Гоголь, описывая гуляющих на Невском проспекте, выделил именно этот класс чиновников: «К ним присоединяются и те, которые
служат в иностранной коллегии и отличаются благородством своих занятий и привычек. Боже, какие есть прекрасные должности и
службы! Как они возвышают и услаждают душу! Но, увы! я не служу и лишен удовольствия видеть тонкое обращение с собою начальников».
Далее Гоголь сообщает читателю: на Невском проспекте вы «встретите бакенбарды единственные, пропущенные с необыкновенным
и изумительным искусством под галстух, бакенбарды бархатные, атласные, черные, как соболь или уголь, но, увы, принадлежащие
только одной иностранной коллегии. Служащим в других департаментах провидение отказало в черных бакенбардах, они должны,
к величайшей неприятности своей, носить рыжие». Чиновник же других коллегий, особенно подьячий, по выражению Сумарокова —
«кувшинное рыло», Гоголю рисовался в облике неопрятного существа и безжалостного взяткобрателя. Капнист в комедии «Ябеда»
заставил хор провинциальных чиновников петь куплет:
Бери, большой тут нет науки;
Бери, что можно только взять.
На что ж привешены нам руки,
Как не на то, чтоб брать?[13]
Гоголевский Поприщин («Записки сумасшедшего») рисует такой портрет чиновника «в губернском правлении,
гражданских и казенных палатах»: «Там, смотришь, иной прижался в самом уголку и пописывает. Фрачишка на нем гадкой,
рожа такая, что плюнуть хочется, а посмотри ты, какую он дачу нанимает! Фарфоровой вызолоченной чашки и не неси к нему:
„это“, говорит, „докторский подарок“; а ему давай пару рысаков, или дрожки, или бобер рублей в триста. С виду такой тихенькой,
говорит так деликатно: „Одолжите ножичка починить перышко“, а там обчистит так, что только одну рубашку оставит на просителе».

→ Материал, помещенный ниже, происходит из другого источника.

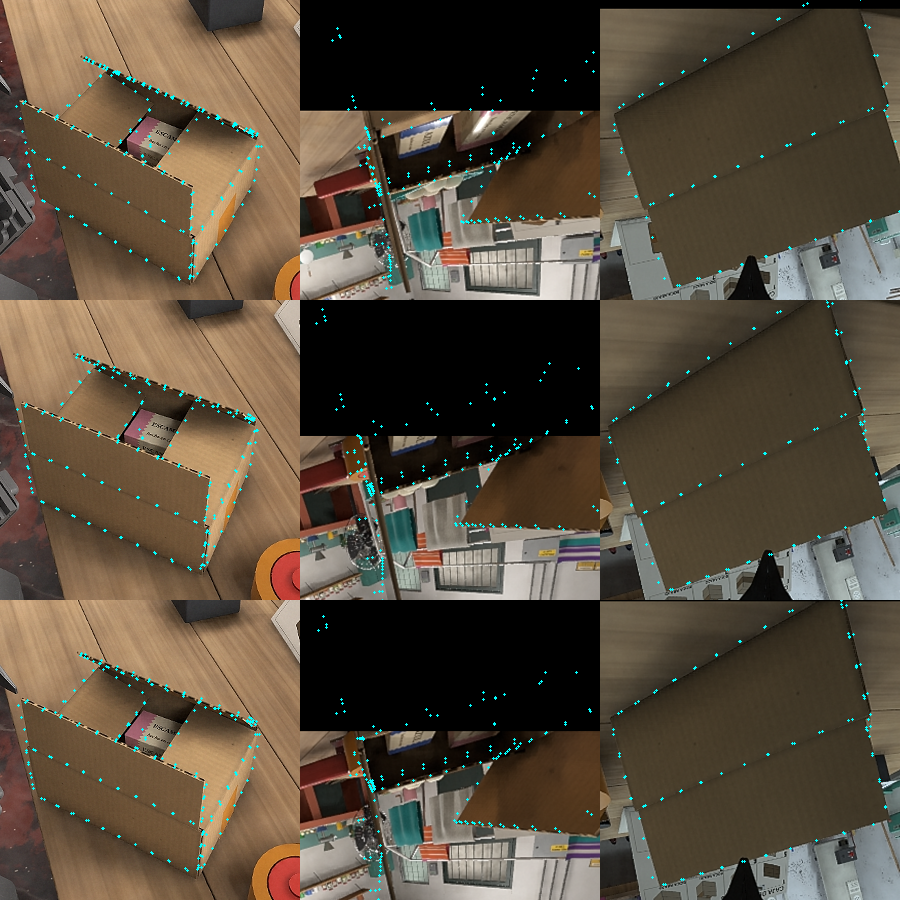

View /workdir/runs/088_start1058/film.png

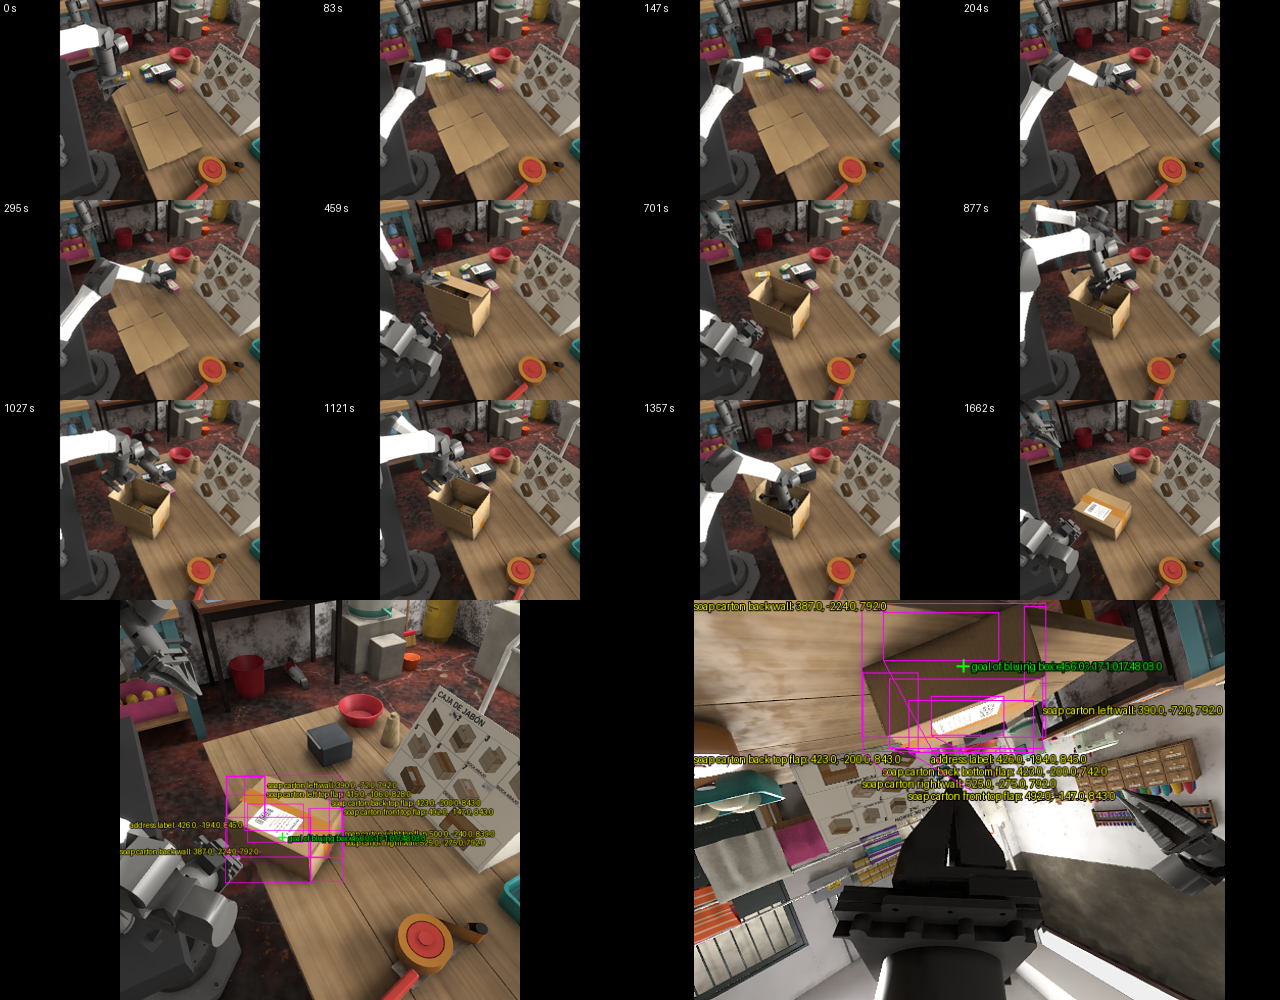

Русская бюрократия, являясь важным фактором государственной жизни, почти не оставила следа в духовной жизни России: она не
создала ни своей культуры, ни своей этики, ни даже своей идеологии. Когда в пореформенной жизни потребовались журналисты,
деятели обновленного суда, адвокаты, то они, особенно в первые десятилетия после отмены крепостного права, появлялись из
совсем другой среды, в первую очередь из той, которая была связана с церковью, с белым духовенством и которую петровская
реформа, казалось, отодвинула на второй план[14].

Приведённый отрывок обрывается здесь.